貝多芬自己也說:“我是替人類釀造美酒的酒神。是我傳遞給人類一種狂熱的思想。”

我不知道他是否真的像瓦格納所說的,想要在《第七交響曲》的終局內描繪一個酒神的慶祝會。但在這首豪放的鄉村狂歡曲中,確實看到了貝多芬佛蘭芒族的遺傳基因。在一個崇尚紀律和服從的國家,貝多芬那肆無忌憚的舉止言談,大多是源於他自身的這種家族血統。他的任何一部作品都沒有《第七交響曲》表現得那麼坦率,蘊含著狂放的力量。貝多芬在創作這部作品時,沒有任何的目的,僅僅是在作品中盡情發泄自己的精力,尋找期盼已久的歡樂。在《第八交響曲》中,雖然沒有很誇張地表現自己的力量,但呈現給世人一種奇特的感覺,而這種感覺似乎更能表現貝多芬創作的特點。整部作品將悲傷和滑稽融合在一起,交融著力士般的剛強和孩子般的任性。

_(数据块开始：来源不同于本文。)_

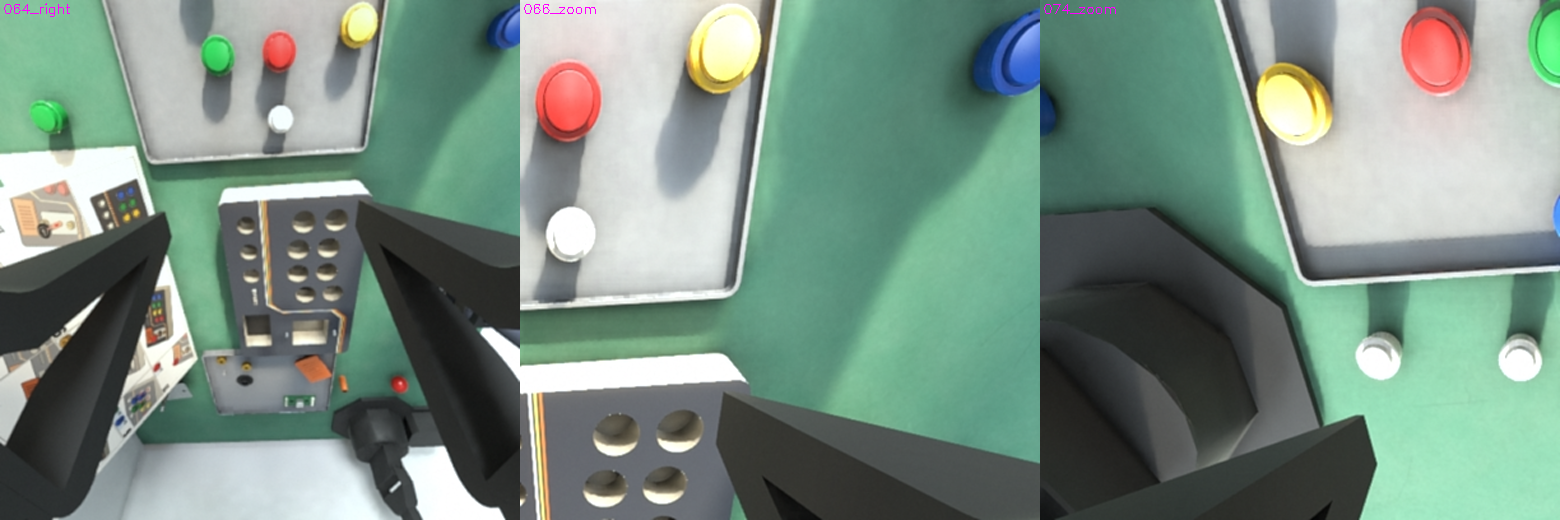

1814年,貝多芬達到了幸運的頂點。在維也納會議上,他被視為歐洲的光榮。他在慶祝會上表現得非常活躍,親王們都對他尊敬有加,不停地奉承他,這使他感到很驕傲,並向他的好友申德勒吹噓他的威風。

這個時期,貝多芬仍對戰爭保持著極大的熱情。1813年,他創作了一首《威靈頓之勝利交響曲》;1814年年初,寫了一首戰鬥大合唱:《德意誌的再生》;1814年11月29日,他在各國君王麵前指揮了一支愛國歌曲:《光榮的時節》;1815年,他為攻陷巴黎寫了一首合唱:《大功告成》。這些應時應景的作品使他名聲大噪,超過了他其他的作品。布萊修斯·赫弗爾根據弗朗索瓦·勒特龍製作的雕刻,以及1813年弗蘭茲·克萊因所塑的臉型,生動形象地塑造了貝多芬在維也納會議上的神氣麵貌。他的臉像雄獅一般寬闊,布滿了皺紋,牙床緊咬著,一副憤怒而痛苦的表情,但世人更能從這幅雕像上看到貝多芬強大的意誌所在,是那種早年拿破侖式的意誌:“可惜我在戰場上不像在音樂裏那麼在行,否則我將戰勝他!”

真正屬於貝多芬的王國不在這個現實世界,恰如他寫給弗朗索瓦·特·布倫瑞克所說的:“我的王國是在天空。”